Sonntag, Oktober 6

Weine aus der Schweiz müssten jung getrunken werden, ist oft zu hören. Das stimmt zumindest für die Elite des Landes nicht.

Zwei Vorurteile begleiten Schweizer Weine hartnäckig: Sie müssen jung getrunken werden und kosten vergleichsweise viel. Letzteres mag für Einstiegstropfen gelten, die nicht mit der Billigkonkurrenz aus dem Ausland mithalten können. Das Vorurteil trifft jedoch für die Crus an der Spitze überhaupt nicht zu. Diese kosten in der Regel um die 50, 60 Franken je Flasche, ganz selten mehr als dreistellige Summen. Schauen Sie sich bei der Crème de la Crème im Ausland um: Da gehören solche Beträge für Topweine fast zur Tagesordnung.

Was viele nicht wissen und weiterhin unterschätzen: Die einheimischen Weine können hervorragend reifen, zumindest jene Erzeugnisse der besten Produzenten. Letzthin durfte ich den genialen Dézaley Médinette 2006 der Domaine Louis Bovard aus der Waadt verkosten – ein komplexer Chasselas, der keinerlei Ermüdungserscheinungen zeigt. Das gilt ebenso für den 2004er, der kürzlich in einer in Zürich erstmals durchgeführten Masterclass des Mémoire des Vins Suisses kredenzt worden ist. Aufgrund dieser Erfahrungen lohnt es sich also, einen jungen Jahrgang dieses im grossen Holzfass ausgebauten Weissweins auf die Seite zu legen, beispielsweise den jetzt erhältlichen 2022er (33 Franken; domainebovard.com).

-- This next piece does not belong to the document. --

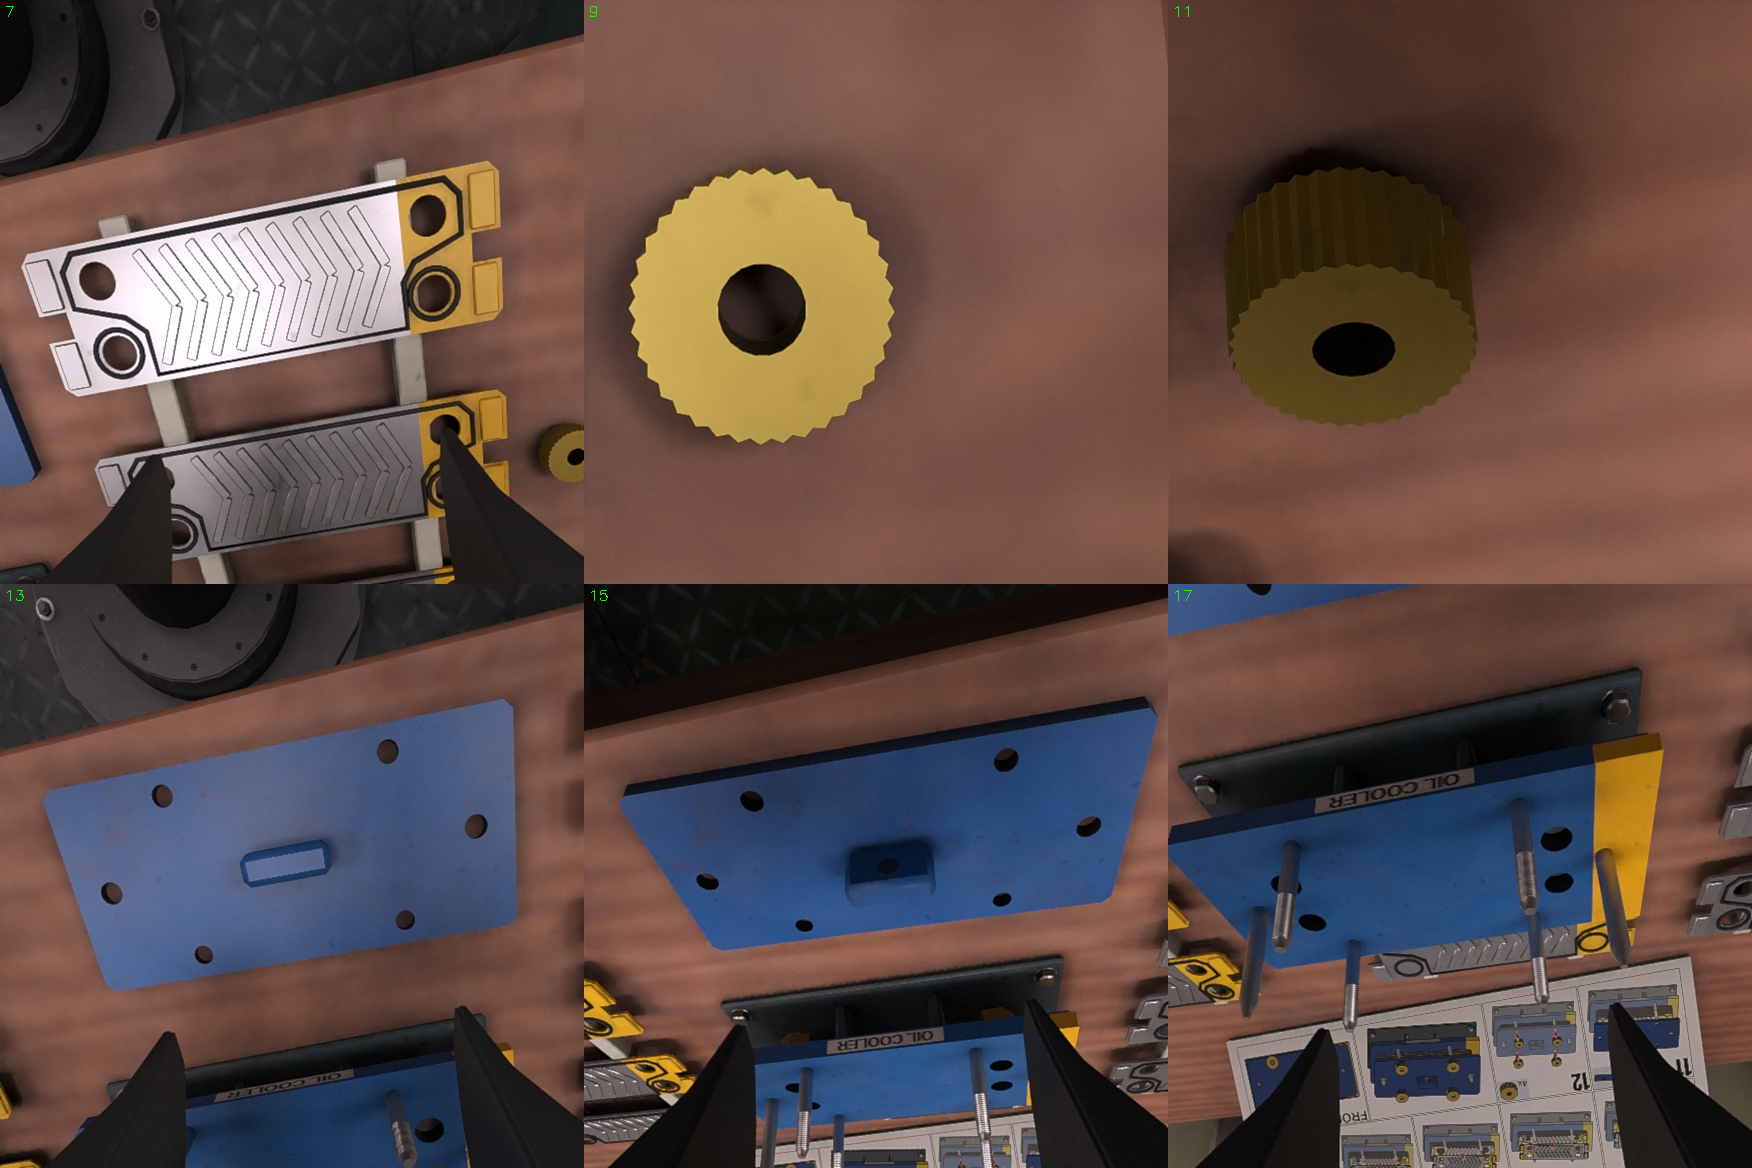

In der Sammlung des Mémoire, der bekanntesten Winzervereinigung des Landes, befinden sich rund sechzig noble Weine, die das Potenzial besitzen, mindestens 10 Jahre alt zu werden. Dazu gehört auch der Pinot noir Sélection Stadtberg des Zürcher Weinguts Pircher aus Eglisau. An der Masterclass wurde der 2001er geöffnet. Er besitzt in der Farbe leicht bräunliche Töne, präsentiert sich indessen immer noch frisch, mit einer gewissen Frucht, ist komplex, saftig, elegant und sollte jetzt getrunken werden. Das gilt auch für den Montagna Magica 2002 des Tessiner Weinguts Hubervini. Der gut strukturierte Merlot hat sich indessen ebenfalls hervorragend gehalten.

Alle drei Weingüter gehören zur Elite des Landes und werden am nächsten Montag, dem 26. August, im Zürcher Kongresshaus ihre Weinwerke vorstellen. Insgesamt sind diesmal am grossen, traditionellen Swiss Wine Tasting 148 Produzenten des Landes dabei – eine einmalige Werkschau des einheimischen Weinschaffens (Infos unter swiss-wine-tasting.ch).